Clumps and fans in Saturn’s F-ring. Image: NASA/JPL/Space Science Institute.

Taken over a period of 23 hours and re-processed so the ring appears straight rather than curved, the images reiterate the fact that Saturn’s rings – and in particular its F-ring – are one of the more dynamic environments in the Solar System. When the F-ring was discovered in 1979 during the Pioneer 11 fly-by, it was found to be kinked thanks to the influence of its shepherd moons, and never seems to have exactly the same appearance twice.
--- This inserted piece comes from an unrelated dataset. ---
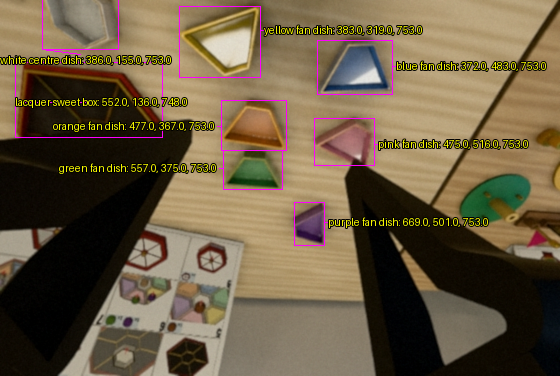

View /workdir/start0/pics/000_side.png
The primary protagonist is 148-kilometre wide, potato-shaped Prometheus. It orbits in an elliptical trajectory around Saturn, close to the F-ring, every 14.7 hours. Each orbit, when it reaches its farthest point from Saturn (a point called apoapse) and hence its closest point to the F-ring, its gravity is able to pull out bright streamers of ring material that are visible along the bottom of the image. Because Prometheus is moving around Saturn slightly faster than the F-ring, each apoapse occurs 3.2 degrees further along the ring on each orbit, thus creating a chain of streamers and fans.

Click here for larger version. The fans in the F-ring are marked with an F, while the arrows point to the clumps forming in the ring. Prometheus (marked Pr to the bottom right) appears as a bright streak. Image: NASA/JPL/Space Science Institute.

As Prometheus laps the ring material on its orbit every 68 days, it stirs up the particles in the ring, creating clumps that can grow under self gravity into small moonlets that cast long shadows.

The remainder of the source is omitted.